Valentine recovered fast, as he always did, and managed to stand through the whole review.

They formed the men up, four companies strong plus an almost equal number of auxiliaries in an oversized "support pool."

The Southern Command "remainders" stood in a quiet group off to one side, watching the ex-Quislings in their polished boots and fresh uniforms.

"Our new regimental flag, my friends," Valentine said, pointing to a banner flying overhead. Even though they were a smallish regiment.

The flag couldn't be said to be fancy. Valentine had worked out the design with Ediyak, now in charge of the headquarters platoon.

He'd loosely based it on an old Free French flag. It was red and blue, with a big white five-pointed star dividing it at the center and large enough to touch the edges of the banner with its top point and bottom two feet. A little black pyramid with a Roman numeral I in silver filled the bottom-center between the two legs of the star.

With the flag flying, Lambert began the speech Valentine had written, largely cribbed from a military history book he'd swiped from Southern Command's service libraries.

"Legion soldier, you are a volunteer, serving the Cause of freedom with honor and teamwork.

"Each legion soldier is your brother in arms, whatever his origin, his past, or his creed. You show to him the same respect that binds the members of the same family bloodline.

"You respect the traditions of these United States. Discipline and training are your strengths. Courage and truth are the virtues that will one day make you admired among your peers and in the history books.

"You are proud of your place in the legion. You are always orderly, clean, and ready. Your behavior will never give anyone reason to reproach you. Your person, your quarters, and your base are always clean and ready for any inspection or visitor.
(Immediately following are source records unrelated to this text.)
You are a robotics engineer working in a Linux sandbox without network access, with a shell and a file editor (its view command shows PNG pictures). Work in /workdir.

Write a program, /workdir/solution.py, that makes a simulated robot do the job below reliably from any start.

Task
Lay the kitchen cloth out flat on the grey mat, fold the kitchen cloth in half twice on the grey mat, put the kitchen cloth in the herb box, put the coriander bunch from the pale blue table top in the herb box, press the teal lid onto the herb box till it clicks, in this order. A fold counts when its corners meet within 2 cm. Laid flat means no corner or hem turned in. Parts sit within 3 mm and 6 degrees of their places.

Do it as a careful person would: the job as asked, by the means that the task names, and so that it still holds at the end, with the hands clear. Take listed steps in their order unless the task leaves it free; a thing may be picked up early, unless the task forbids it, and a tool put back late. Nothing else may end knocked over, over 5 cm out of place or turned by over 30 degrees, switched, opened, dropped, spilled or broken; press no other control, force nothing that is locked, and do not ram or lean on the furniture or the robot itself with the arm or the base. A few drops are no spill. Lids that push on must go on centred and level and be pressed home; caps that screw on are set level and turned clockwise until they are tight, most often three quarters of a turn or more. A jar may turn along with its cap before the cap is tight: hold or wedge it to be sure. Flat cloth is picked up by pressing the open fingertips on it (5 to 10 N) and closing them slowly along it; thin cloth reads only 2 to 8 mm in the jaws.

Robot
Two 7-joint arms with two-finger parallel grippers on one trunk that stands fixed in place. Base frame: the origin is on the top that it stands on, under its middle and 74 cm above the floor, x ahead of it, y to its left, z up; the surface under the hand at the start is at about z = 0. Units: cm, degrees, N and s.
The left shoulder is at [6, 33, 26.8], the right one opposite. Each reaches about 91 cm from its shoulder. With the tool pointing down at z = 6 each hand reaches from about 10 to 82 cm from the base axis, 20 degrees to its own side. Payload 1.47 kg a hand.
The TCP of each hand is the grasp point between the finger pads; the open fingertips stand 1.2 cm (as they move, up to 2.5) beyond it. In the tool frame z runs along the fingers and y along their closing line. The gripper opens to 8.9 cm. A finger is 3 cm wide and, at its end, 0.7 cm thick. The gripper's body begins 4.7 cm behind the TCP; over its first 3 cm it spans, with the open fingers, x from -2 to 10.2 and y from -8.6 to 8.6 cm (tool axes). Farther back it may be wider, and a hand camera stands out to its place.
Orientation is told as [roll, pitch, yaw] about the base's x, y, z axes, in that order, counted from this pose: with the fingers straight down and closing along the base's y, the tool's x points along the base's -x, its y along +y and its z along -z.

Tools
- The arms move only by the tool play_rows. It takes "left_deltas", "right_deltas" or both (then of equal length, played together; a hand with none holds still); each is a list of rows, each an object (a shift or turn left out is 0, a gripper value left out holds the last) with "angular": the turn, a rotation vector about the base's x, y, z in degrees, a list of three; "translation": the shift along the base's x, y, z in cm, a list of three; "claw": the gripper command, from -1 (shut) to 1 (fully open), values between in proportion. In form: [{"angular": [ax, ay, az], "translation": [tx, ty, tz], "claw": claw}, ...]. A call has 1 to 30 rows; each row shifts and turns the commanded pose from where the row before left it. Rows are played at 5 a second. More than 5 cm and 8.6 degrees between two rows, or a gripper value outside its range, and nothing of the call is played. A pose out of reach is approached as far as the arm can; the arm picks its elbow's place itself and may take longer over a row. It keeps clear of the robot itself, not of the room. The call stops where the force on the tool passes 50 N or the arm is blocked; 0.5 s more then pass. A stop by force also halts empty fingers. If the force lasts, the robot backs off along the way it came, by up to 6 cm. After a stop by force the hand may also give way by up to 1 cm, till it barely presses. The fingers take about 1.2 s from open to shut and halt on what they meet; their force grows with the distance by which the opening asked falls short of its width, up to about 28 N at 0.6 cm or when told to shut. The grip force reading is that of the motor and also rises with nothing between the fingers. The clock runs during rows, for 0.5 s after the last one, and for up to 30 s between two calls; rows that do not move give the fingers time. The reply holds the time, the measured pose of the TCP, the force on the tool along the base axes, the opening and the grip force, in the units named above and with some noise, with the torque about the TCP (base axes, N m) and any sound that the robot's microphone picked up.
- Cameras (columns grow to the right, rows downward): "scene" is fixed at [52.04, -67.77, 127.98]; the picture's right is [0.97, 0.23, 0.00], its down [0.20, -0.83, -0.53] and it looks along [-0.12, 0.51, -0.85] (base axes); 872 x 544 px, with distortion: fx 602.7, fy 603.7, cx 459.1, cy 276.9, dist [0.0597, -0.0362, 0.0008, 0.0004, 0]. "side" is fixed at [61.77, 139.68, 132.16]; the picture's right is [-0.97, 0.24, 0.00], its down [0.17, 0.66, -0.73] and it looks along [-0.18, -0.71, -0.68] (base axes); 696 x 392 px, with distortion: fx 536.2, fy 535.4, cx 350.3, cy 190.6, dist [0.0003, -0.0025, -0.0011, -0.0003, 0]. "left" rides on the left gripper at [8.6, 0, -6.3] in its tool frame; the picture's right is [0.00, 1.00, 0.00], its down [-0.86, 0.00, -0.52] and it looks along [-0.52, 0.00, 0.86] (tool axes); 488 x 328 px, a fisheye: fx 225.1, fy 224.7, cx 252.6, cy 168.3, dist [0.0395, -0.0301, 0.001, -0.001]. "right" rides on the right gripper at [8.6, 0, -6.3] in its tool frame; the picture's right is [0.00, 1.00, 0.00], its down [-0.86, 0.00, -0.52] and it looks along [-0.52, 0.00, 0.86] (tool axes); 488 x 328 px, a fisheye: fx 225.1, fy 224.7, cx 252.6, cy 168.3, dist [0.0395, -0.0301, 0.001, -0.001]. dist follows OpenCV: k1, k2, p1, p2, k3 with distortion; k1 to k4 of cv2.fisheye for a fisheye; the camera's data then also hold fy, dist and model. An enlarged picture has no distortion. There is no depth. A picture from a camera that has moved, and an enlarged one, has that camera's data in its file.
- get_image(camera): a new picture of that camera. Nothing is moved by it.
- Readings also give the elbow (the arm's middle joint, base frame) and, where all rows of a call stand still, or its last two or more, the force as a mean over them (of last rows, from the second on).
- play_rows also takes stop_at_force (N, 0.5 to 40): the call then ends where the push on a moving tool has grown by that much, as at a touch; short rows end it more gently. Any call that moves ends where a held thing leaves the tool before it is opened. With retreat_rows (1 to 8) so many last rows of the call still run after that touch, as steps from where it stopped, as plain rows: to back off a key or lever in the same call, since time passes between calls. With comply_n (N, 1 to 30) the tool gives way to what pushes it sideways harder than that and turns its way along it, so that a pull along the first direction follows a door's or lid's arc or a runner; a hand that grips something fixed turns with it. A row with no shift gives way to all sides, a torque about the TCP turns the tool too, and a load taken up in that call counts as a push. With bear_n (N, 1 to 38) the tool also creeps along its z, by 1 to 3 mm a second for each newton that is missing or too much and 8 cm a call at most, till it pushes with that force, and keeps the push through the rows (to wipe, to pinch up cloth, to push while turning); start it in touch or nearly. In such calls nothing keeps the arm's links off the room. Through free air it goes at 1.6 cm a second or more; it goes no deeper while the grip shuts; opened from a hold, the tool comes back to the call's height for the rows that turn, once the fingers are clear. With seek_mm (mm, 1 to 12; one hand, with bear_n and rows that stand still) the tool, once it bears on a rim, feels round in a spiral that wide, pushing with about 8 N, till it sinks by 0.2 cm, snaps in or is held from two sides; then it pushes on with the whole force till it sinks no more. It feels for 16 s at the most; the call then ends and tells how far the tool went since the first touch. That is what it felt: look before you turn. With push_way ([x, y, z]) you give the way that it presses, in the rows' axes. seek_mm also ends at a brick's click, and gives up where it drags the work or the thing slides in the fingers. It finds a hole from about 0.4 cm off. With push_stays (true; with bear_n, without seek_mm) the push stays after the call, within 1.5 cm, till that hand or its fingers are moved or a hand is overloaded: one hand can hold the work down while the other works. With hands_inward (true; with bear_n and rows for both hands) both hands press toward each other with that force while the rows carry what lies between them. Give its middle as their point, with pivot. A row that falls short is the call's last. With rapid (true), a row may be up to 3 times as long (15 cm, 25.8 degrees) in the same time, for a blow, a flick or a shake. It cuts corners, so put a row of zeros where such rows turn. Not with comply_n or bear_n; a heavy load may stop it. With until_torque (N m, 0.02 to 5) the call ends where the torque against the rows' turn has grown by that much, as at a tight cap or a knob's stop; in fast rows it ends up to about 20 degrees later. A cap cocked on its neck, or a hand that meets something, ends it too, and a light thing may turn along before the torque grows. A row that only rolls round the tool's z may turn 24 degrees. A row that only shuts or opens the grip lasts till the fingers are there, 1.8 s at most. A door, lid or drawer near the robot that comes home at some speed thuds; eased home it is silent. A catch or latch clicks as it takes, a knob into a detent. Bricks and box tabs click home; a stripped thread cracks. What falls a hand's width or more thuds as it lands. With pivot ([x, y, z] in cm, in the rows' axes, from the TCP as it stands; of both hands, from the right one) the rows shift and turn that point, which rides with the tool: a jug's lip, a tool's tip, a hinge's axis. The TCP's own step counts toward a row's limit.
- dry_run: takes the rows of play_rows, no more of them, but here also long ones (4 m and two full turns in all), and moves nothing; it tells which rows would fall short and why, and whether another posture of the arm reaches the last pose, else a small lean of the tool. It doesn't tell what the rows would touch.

"You are an elite soldier. You consider your weapon as your most precious possession. You constantly maintain your physical fitness, level of training, and readiness for action.

"Your mission is sacred. It is carried out until the end, in respect of the Constitution, the customs of war, and law of civil organization, if need be, at the risk of your own life in defense of these ideals.

"In combat you act without passion or hatred. You respect surrendered enemies. You never surrender your dead, your wounded, or your weapons.

"You consider all of the above your oath and will carry it out until released by your superiors or through death."

Ediyak modeled the new uniform. The cut was similar to his old shit detail company's utility-worker uniforms, right down to the tool vest, the padded knees and elbows (a simple fold of the fleece made for light and comfortable cushioning), and the pen holders on the shoulder. The outer shell was a thick nylon-blend canvas of Evansville tenting, the inner the soft fleece so generously supplied by Southern Command. The color was a rather uninspiring, but usefully muted, rifle green. She'd daubed hers with gray and brown and black into a camouflage pattern.

Valentine tried to read their faces. Were the men standing a little taller? He could tell Lambert's speech, the new flag, and the new uniform had their interest and attention.

He spent two frantic days trying to make contact with the Bulletproof. He wouldn't believe the news about Ahn-Kha until he heard his old friend's voice.